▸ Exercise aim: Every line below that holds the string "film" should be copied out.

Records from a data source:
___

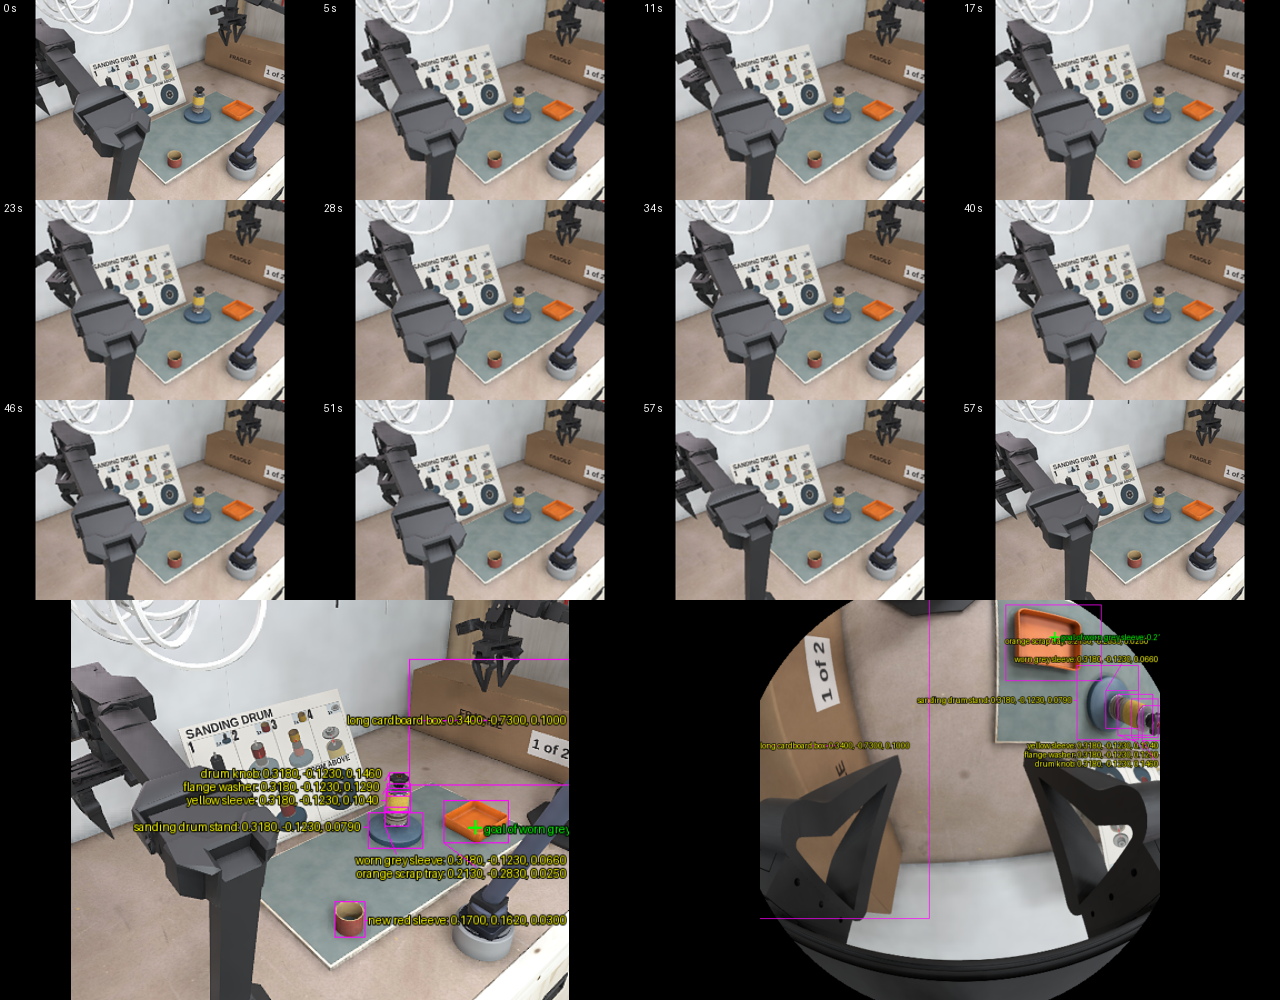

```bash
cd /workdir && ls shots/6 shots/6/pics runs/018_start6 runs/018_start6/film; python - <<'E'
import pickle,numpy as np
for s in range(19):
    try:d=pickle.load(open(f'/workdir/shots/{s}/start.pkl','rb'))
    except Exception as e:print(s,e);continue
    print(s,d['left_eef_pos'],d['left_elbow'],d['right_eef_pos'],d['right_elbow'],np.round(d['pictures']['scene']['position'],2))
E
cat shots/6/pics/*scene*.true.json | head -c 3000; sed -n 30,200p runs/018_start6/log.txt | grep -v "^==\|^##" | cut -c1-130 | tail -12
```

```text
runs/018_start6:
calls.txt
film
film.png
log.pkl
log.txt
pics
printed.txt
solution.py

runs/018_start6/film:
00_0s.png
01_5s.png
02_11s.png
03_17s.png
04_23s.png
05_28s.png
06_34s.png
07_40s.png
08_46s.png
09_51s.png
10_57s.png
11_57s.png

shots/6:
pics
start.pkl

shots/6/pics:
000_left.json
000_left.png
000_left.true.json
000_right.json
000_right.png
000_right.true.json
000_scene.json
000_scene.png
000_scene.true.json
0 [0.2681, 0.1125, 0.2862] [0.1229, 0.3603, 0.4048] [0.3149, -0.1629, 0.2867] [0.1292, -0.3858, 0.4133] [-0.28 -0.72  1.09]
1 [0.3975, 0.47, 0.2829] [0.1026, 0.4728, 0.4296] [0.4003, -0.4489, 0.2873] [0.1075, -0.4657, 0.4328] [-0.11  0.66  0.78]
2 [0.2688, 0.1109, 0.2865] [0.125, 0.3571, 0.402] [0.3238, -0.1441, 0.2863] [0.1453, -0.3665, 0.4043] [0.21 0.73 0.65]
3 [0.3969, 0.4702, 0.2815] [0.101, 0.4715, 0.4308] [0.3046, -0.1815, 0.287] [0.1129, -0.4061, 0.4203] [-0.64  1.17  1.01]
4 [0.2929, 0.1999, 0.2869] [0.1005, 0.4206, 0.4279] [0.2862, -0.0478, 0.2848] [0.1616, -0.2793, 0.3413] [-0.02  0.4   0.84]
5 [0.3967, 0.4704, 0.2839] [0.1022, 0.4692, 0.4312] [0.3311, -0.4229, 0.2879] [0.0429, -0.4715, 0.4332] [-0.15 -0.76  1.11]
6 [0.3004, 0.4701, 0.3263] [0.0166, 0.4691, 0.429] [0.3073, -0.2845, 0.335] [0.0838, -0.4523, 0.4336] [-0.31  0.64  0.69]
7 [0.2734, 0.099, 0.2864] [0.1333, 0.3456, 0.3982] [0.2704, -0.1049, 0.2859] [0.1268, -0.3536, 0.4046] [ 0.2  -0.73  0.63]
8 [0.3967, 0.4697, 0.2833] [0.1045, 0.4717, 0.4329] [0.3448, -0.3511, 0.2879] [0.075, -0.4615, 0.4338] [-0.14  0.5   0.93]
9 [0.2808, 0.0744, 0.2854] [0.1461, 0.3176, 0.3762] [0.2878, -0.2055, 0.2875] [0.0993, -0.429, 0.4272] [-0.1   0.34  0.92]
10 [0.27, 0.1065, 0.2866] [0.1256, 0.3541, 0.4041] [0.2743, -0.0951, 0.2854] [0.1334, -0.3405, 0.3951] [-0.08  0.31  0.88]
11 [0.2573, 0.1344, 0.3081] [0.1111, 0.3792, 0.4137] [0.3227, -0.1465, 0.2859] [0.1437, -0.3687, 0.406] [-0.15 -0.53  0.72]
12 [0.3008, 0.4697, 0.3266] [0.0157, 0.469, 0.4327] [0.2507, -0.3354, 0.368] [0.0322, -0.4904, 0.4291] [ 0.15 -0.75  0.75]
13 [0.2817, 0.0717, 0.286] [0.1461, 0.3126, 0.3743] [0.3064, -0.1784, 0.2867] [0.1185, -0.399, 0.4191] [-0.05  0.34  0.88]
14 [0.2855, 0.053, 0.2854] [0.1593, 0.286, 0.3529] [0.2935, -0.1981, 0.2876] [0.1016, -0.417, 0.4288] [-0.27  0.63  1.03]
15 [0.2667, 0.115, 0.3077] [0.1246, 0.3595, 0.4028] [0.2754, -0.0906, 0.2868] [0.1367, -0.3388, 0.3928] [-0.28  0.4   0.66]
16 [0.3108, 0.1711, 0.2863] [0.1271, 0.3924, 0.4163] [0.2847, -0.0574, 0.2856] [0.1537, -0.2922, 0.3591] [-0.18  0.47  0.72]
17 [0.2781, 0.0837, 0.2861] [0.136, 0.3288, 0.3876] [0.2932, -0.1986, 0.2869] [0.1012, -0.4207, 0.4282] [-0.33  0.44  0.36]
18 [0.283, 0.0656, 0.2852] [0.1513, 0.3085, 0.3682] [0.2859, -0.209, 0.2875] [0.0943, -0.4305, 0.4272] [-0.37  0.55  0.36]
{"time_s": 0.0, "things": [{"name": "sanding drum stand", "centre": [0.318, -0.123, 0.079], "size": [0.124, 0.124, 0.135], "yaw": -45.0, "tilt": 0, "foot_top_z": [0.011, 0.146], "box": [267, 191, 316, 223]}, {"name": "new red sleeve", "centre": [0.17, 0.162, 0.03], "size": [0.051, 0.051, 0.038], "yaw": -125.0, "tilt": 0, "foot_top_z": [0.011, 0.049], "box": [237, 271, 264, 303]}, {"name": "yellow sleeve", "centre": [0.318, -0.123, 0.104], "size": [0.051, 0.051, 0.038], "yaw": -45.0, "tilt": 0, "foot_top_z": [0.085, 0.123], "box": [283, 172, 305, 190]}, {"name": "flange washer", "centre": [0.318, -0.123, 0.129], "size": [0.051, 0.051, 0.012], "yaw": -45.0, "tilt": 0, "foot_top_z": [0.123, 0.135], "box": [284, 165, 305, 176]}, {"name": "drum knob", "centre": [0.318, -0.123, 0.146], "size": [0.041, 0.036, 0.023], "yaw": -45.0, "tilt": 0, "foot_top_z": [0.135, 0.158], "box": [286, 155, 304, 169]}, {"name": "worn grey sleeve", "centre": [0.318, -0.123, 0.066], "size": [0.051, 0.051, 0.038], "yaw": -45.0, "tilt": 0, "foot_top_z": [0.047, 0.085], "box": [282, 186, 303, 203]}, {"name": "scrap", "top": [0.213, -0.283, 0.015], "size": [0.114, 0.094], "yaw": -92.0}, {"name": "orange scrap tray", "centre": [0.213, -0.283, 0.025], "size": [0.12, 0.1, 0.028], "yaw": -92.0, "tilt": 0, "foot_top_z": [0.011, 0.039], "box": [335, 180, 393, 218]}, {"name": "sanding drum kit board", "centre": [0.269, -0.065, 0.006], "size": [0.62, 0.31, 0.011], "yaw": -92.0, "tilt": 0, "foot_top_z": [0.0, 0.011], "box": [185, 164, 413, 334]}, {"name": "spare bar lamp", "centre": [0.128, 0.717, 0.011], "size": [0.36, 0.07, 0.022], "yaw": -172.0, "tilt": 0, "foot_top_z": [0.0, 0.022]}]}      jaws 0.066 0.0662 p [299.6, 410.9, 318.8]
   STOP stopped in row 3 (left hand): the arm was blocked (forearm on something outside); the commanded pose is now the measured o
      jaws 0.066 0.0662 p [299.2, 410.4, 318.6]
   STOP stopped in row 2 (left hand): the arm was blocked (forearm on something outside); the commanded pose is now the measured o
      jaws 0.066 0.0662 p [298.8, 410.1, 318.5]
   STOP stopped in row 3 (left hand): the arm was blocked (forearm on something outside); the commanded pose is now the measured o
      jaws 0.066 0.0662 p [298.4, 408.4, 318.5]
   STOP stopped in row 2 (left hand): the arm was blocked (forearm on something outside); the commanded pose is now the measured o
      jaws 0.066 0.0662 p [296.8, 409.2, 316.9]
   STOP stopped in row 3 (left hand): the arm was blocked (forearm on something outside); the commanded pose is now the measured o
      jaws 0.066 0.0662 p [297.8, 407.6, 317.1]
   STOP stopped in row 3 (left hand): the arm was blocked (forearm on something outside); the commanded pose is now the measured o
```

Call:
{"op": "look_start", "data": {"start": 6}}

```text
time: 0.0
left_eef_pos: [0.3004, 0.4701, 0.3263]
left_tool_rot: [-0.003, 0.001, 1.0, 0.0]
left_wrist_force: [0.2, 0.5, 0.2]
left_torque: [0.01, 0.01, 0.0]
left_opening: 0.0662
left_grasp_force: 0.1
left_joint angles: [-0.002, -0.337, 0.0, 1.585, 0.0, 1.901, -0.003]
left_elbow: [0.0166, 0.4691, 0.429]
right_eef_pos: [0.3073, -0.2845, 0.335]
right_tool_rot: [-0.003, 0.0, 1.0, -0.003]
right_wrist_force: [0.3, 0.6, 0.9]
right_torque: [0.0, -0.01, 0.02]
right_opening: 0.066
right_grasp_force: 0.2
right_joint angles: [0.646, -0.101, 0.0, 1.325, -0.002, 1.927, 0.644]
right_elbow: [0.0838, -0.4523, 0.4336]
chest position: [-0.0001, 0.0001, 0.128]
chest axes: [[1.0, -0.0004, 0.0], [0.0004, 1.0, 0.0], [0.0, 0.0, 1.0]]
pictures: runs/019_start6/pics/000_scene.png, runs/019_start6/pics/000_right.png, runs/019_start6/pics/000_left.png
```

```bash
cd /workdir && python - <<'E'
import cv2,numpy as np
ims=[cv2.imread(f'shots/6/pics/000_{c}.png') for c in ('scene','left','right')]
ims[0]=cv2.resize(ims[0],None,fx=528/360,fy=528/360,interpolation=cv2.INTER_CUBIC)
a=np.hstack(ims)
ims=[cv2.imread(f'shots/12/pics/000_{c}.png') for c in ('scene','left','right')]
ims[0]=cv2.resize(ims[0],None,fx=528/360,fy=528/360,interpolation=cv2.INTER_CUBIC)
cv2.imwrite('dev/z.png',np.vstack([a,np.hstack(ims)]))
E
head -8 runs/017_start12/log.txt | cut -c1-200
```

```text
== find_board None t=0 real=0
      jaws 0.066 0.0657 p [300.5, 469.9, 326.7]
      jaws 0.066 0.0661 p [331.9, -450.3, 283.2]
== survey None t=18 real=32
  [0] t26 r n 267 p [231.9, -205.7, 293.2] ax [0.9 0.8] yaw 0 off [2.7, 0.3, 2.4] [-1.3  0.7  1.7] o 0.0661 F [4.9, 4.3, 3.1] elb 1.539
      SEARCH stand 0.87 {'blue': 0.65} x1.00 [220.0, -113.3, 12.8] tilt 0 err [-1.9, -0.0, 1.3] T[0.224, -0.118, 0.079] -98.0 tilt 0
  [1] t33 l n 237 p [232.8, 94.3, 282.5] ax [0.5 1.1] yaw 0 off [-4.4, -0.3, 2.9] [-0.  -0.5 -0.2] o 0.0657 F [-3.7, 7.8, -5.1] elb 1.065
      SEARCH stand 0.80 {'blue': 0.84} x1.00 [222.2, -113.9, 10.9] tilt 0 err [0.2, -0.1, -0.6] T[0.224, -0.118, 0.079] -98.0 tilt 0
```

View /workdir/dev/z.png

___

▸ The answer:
cd /workdir && ls shots/6 shots/6/pics runs/018_start6 runs/018_start6/film; python - <<'E'
film
film.png
runs/018_start6/film:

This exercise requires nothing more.